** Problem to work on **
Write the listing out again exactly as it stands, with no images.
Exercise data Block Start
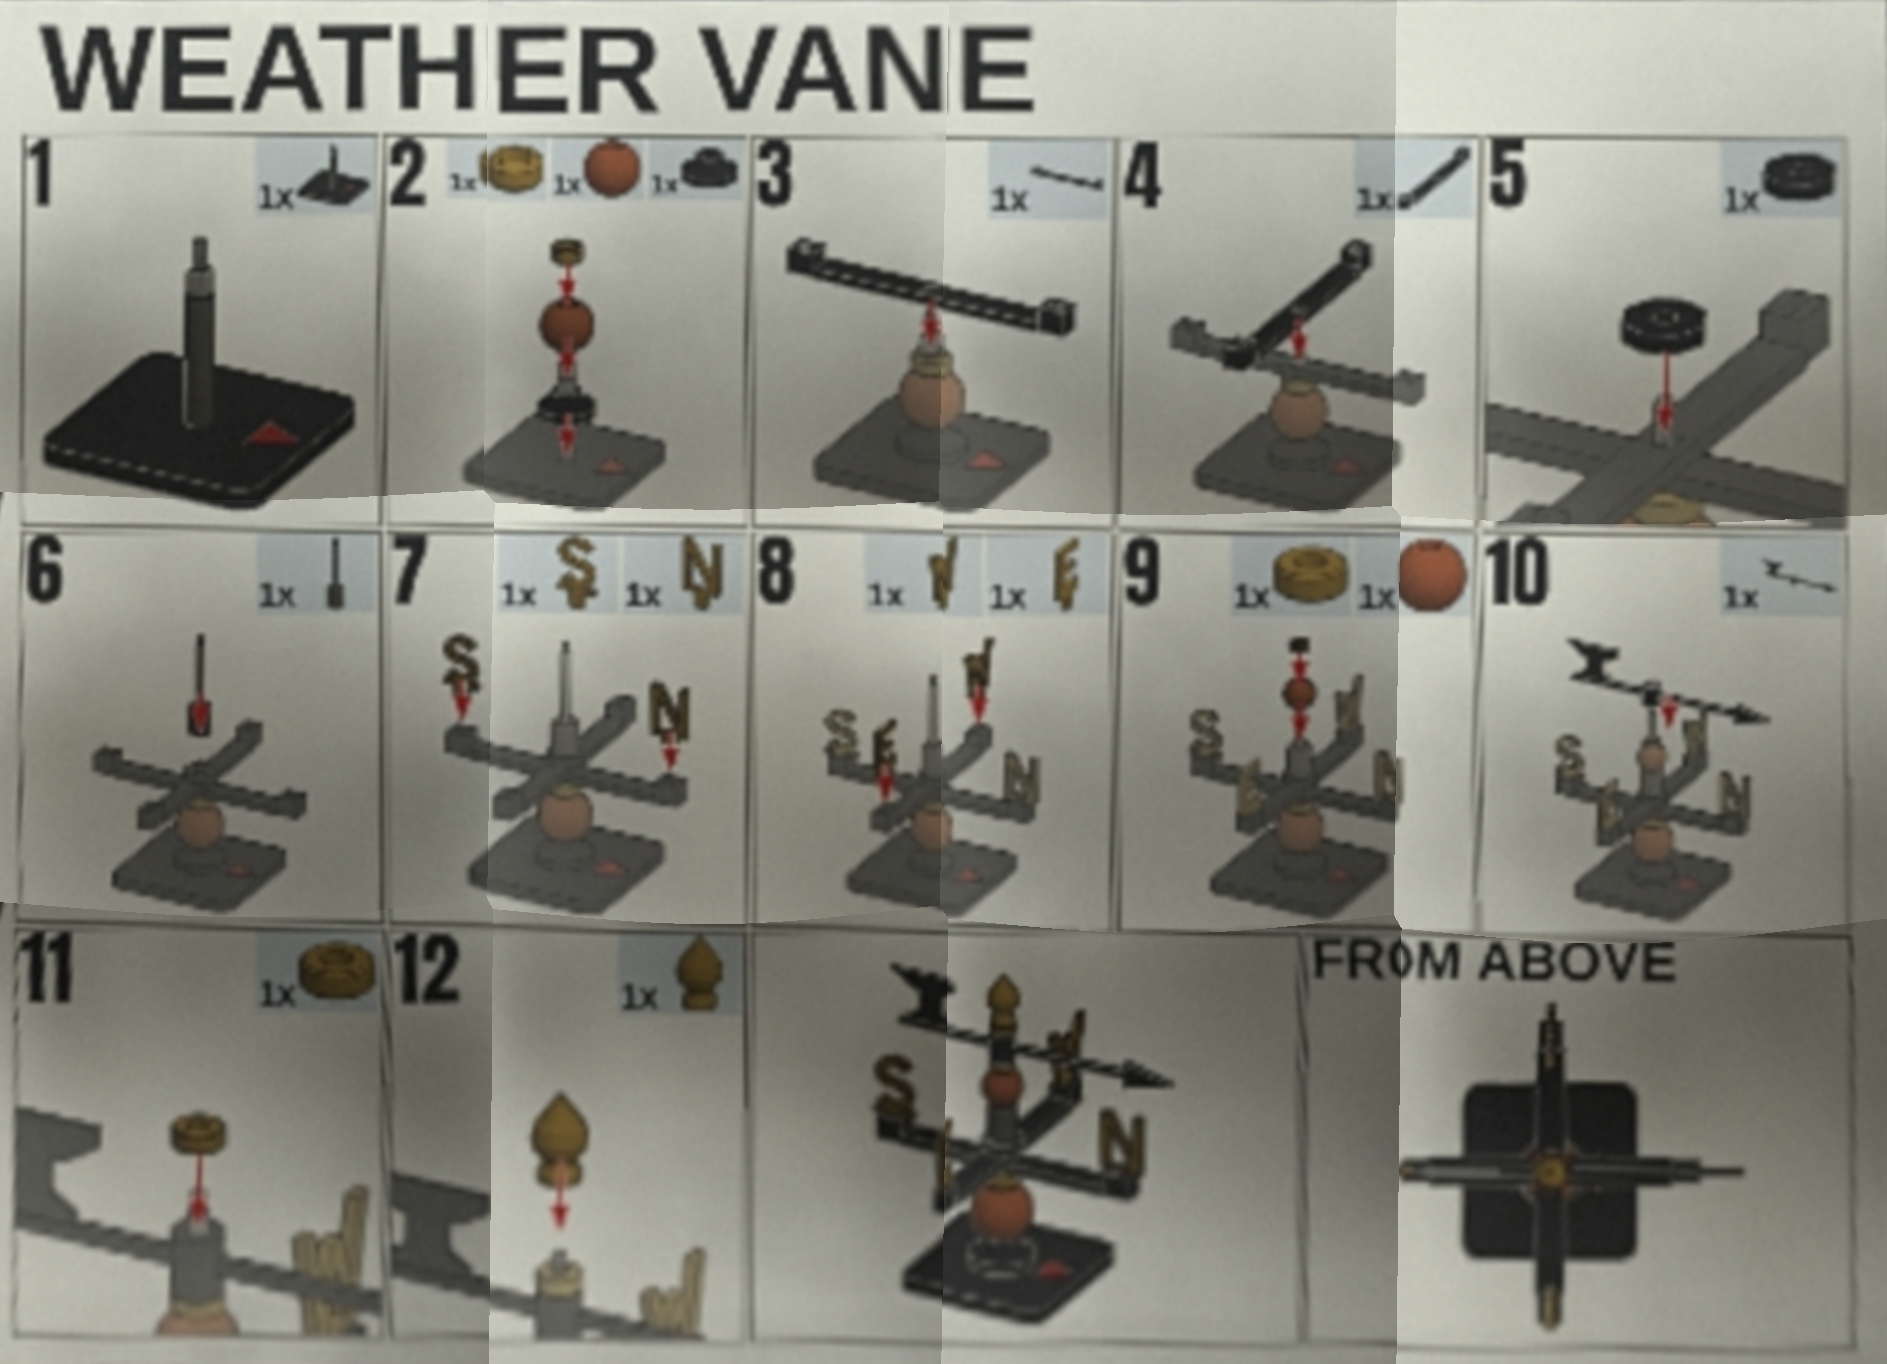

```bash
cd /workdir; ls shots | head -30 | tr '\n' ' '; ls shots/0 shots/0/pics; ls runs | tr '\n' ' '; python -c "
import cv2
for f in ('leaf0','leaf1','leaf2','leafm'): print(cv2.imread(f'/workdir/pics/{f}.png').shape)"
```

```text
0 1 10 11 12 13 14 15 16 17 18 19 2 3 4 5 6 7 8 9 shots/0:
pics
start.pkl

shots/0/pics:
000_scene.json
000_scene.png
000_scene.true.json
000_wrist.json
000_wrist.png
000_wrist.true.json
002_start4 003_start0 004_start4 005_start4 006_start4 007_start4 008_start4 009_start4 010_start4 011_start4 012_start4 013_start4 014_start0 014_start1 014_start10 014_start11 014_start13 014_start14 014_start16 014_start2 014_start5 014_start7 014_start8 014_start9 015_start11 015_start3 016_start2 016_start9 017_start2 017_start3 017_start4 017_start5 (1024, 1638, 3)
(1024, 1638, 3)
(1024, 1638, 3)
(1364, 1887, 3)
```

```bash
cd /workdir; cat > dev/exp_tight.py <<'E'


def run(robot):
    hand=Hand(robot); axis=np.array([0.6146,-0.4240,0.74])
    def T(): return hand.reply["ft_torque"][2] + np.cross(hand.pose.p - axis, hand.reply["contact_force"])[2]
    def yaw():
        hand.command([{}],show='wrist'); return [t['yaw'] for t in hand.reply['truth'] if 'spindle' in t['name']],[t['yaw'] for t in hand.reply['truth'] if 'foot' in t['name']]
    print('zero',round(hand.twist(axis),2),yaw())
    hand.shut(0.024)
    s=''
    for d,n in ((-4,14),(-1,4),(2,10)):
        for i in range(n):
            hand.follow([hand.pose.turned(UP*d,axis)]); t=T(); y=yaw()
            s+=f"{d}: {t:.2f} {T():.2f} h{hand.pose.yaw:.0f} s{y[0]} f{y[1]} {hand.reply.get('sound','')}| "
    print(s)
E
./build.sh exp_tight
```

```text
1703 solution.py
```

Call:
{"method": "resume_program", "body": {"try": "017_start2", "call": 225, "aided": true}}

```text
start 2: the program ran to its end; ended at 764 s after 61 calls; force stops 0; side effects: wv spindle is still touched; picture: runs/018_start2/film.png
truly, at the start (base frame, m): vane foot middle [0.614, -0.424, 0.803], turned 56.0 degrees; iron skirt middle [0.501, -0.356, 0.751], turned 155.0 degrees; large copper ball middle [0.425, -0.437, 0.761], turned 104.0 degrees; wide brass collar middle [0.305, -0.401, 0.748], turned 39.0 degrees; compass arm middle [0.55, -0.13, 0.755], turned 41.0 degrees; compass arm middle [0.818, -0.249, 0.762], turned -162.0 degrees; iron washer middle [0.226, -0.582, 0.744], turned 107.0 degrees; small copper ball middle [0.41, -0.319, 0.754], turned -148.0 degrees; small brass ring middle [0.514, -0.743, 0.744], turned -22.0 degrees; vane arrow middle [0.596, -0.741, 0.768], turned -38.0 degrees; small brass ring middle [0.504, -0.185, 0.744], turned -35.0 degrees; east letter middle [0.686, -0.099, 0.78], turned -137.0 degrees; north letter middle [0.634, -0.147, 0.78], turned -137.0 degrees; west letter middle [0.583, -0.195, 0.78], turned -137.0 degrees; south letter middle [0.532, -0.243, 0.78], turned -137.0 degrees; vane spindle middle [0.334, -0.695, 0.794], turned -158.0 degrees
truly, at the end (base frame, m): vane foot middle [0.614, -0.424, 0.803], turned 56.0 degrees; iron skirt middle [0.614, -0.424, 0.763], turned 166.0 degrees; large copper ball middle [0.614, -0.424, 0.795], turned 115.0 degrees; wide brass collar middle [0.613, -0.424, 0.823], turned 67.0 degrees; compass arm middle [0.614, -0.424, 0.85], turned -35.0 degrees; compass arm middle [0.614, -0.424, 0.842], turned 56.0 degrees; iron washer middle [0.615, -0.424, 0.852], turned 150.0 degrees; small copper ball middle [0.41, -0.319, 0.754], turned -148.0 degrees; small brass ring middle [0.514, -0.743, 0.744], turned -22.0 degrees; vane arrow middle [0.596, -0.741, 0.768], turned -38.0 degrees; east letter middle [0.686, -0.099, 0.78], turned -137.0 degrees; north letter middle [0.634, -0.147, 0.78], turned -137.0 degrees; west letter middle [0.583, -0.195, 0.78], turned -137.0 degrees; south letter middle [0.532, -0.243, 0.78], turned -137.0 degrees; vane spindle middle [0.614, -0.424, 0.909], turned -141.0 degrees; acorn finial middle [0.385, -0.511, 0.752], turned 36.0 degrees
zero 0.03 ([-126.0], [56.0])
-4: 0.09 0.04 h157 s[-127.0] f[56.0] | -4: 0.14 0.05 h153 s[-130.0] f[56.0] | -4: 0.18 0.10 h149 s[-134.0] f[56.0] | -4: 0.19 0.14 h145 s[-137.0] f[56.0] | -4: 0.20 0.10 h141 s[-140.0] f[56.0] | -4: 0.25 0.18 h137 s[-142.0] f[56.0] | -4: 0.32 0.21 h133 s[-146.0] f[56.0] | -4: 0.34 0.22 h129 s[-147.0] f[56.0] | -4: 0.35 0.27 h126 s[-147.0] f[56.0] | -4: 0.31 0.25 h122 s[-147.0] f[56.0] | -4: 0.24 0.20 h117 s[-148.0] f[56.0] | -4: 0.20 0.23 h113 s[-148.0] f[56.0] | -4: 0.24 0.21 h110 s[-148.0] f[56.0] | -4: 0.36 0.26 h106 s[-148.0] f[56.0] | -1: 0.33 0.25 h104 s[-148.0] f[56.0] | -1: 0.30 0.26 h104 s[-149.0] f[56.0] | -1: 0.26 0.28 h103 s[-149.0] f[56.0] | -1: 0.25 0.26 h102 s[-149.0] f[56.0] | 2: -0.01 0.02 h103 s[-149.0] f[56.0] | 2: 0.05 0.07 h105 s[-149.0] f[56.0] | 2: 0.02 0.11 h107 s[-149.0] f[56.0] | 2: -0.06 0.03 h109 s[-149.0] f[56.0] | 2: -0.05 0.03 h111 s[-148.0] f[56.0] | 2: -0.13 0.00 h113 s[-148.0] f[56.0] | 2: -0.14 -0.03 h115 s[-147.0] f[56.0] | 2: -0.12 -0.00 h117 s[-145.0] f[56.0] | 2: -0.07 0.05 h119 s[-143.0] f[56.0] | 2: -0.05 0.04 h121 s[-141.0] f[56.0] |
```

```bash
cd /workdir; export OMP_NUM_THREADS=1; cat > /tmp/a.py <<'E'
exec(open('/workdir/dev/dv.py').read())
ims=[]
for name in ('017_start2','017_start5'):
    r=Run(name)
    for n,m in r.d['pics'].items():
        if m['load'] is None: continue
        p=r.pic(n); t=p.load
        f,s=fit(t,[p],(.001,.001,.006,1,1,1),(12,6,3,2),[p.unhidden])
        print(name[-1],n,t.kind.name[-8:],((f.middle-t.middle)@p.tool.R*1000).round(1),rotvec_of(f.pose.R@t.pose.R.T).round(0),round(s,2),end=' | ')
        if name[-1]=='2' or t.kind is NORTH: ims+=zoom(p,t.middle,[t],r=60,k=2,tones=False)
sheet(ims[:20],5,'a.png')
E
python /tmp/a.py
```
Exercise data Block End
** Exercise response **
```bash
cd /workdir; ls shots | head -30 | tr '\n' ' '; ls shots/0 shots/0/pics; ls runs | tr '\n' ' '; python -c "
import cv2
for f in ('leaf0','leaf1','leaf2','leafm'): print(cv2.imread(f'/workdir/pics/{f}.png').shape)"
```

```text
0 1 10 11 12 13 14 15 16 17 18 19 2 3 4 5 6 7 8 9 shots/0:
pics
start.pkl

shots/0/pics:
000_scene.json
000_scene.png
000_scene.true.json
000_wrist.json
000_wrist.png
000_wrist.true.json
002_start4 003_start0 004_start4 005_start4 006_start4 007_start4 008_start4 009_start4 010_start4 011_start4 012_start4 013_start4 014_start0 014_start1 014_start10 014_start11 014_start13 014_start14 014_start16 014_start2 014_start5 014_start7 014_start8 014_start9 015_start11 015_start3 016_start2 016_start9 017_start2 017_start3 017_start4 017_start5 (1024, 1638, 3)
(1024, 1638, 3)
(1024, 1638, 3)
(1364, 1887, 3)
```

```bash
cd /workdir; cat > dev/exp_tight.py <<'E'


def run(robot):
    hand=Hand(robot); axis=np.array([0.6146,-0.4240,0.74])
    def T(): return hand.reply["ft_torque"][2] + np.cross(hand.pose.p - axis, hand.reply["contact_force"])[2]
    def yaw():
        hand.command([{}],show='wrist'); return [t['yaw'] for t in hand.reply['truth'] if 'spindle' in t['name']],[t['yaw'] for t in hand.reply['truth'] if 'foot' in t['name']]
    print('zero',round(hand.twist(axis),2),yaw())
    hand.shut(0.024)
    s=''
    for d,n in ((-4,14),(-1,4),(2,10)):
        for i in range(n):
            hand.follow([hand.pose.turned(UP*d,axis)]); t=T(); y=yaw()
            s+=f"{d}: {t:.2f} {T():.2f} h{hand.pose.yaw:.0f} s{y[0]} f{y[1]} {hand.reply.get('sound','')}| "
    print(s)
E
./build.sh exp_tight
```

```text
1703 solution.py
```

Call:
{"method": "resume_program", "body": {"try": "017_start2", "call": 225, "aided": true}}

```text
start 2: the program ran to its end; ended at 764 s after 61 calls; force stops 0; side effects: wv spindle is still touched; picture: runs/018_start2/film.png
truly, at the start (base frame, m): vane foot middle [0.614, -0.424, 0.803], turned 56.0 degrees; iron skirt middle [0.501, -0.356, 0.751], turned 155.0 degrees; large copper ball middle [0.425, -0.437, 0.761], turned 104.0 degrees; wide brass collar middle [0.305, -0.401, 0.748], turned 39.0 degrees; compass arm middle [0.55, -0.13, 0.755], turned 41.0 degrees; compass arm middle [0.818, -0.249, 0.762], turned -162.0 degrees; iron washer middle [0.226, -0.582, 0.744], turned 107.0 degrees; small copper ball middle [0.41, -0.319, 0.754], turned -148.0 degrees; small brass ring middle [0.514, -0.743, 0.744], turned -22.0 degrees; vane arrow middle [0.596, -0.741, 0.768], turned -38.0 degrees; small brass ring middle [0.504, -0.185, 0.744], turned -35.0 degrees; east letter middle [0.686, -0.099, 0.78], turned -137.0 degrees; north letter middle [0.634, -0.147, 0.78], turned -137.0 degrees; west letter middle [0.583, -0.195, 0.78], turned -137.0 degrees; south letter middle [0.532, -0.243, 0.78], turned -137.0 degrees; vane spindle middle [0.334, -0.695, 0.794], turned -158.0 degrees
truly, at the end (base frame, m): vane foot middle [0.614, -0.424, 0.803], turned 56.0 degrees; iron skirt middle [0.614, -0.424, 0.763], turned 166.0 degrees; large copper ball middle [0.614, -0.424, 0.795], turned 115.0 degrees; wide brass collar middle [0.613, -0.424, 0.823], turned 67.0 degrees; compass arm middle [0.614, -0.424, 0.85], turned -35.0 degrees; compass arm middle [0.614, -0.424, 0.842], turned 56.0 degrees; iron washer middle [0.615, -0.424, 0.852], turned 150.0 degrees; small copper ball middle [0.41, -0.319, 0.754], turned -148.0 degrees; small brass ring middle [0.514, -0.743, 0.744], turned -22.0 degrees; vane arrow middle [0.596, -0.741, 0.768], turned -38.0 degrees; east letter middle [0.686, -0.099, 0.78], turned -137.0 degrees; north letter middle [0.634, -0.147, 0.78], turned -137.0 degrees; west letter middle [0.583, -0.195, 0.78], turned -137.0 degrees; south letter middle [0.532, -0.243, 0.78], turned -137.0 degrees; vane spindle middle [0.614, -0.424, 0.909], turned -141.0 degrees; acorn finial middle [0.385, -0.511, 0.752], turned 36.0 degrees
zero 0.03 ([-126.0], [56.0])
-4: 0.09 0.04 h157 s[-127.0] f[56.0] | -4: 0.14 0.05 h153 s[-130.0] f[56.0] | -4: 0.18 0.10 h149 s[-134.0] f[56.0] | -4: 0.19 0.14 h145 s[-137.0] f[56.0] | -4: 0.20 0.10 h141 s[-140.0] f[56.0] | -4: 0.25 0.18 h137 s[-142.0] f[56.0] | -4: 0.32 0.21 h133 s[-146.0] f[56.0] | -4: 0.34 0.22 h129 s[-147.0] f[56.0] | -4: 0.35 0.27 h126 s[-147.0] f[56.0] | -4: 0.31 0.25 h122 s[-147.0] f[56.0] | -4: 0.24 0.20 h117 s[-148.0] f[56.0] | -4: 0.20 0.23 h113 s[-148.0] f[56.0] | -4: 0.24 0.21 h110 s[-148.0] f[56.0] | -4: 0.36 0.26 h106 s[-148.0] f[56.0] | -1: 0.33 0.25 h104 s[-148.0] f[56.0] | -1: 0.30 0.26 h104 s[-149.0] f[56.0] | -1: 0.26 0.28 h103 s[-149.0] f[56.0] | -1: 0.25 0.26 h102 s[-149.0] f[56.0] | 2: -0.01 0.02 h103 s[-149.0] f[56.0] | 2: 0.05 0.07 h105 s[-149.0] f[56.0] | 2: 0.02 0.11 h107 s[-149.0] f[56.0] | 2: -0.06 0.03 h109 s[-149.0] f[56.0] | 2: -0.05 0.03 h111 s[-148.0] f[56.0] | 2: -0.13 0.00 h113 s[-148.0] f[56.0] | 2: -0.14 -0.03 h115 s[-147.0] f[56.0] | 2: -0.12 -0.00 h117 s[-145.0] f[56.0] | 2: -0.07 0.05 h119 s[-143.0] f[56.0] | 2: -0.05 0.04 h121 s[-141.0] f[56.0] |
```

```bash
cd /workdir; export OMP_NUM_THREADS=1; cat > /tmp/a.py <<'E'
exec(open('/workdir/dev/dv.py').read())
ims=[]
for name in ('017_start2','017_start5'):
    r=Run(name)
    for n,m in r.d['pics'].items():
        if m['load'] is None: continue
        p=r.pic(n); t=p.load
        f,s=fit(t,[p],(.001,.001,.006,1,1,1),(12,6,3,2),[p.unhidden])
        print(name[-1],n,t.kind.name[-8:],((f.middle-t.middle)@p.tool.R*1000).round(1),rotvec_of(f.pose.R@t.pose.R.T).round(0),round(s,2),end=' | ')
        if name[-1]=='2' or t.kind is NORTH: ims+=zoom(p,t.middle,[t],r=60,k=2,tones=False)
sheet(ims[:20],5,'a.png')
E
python /tmp/a.py
```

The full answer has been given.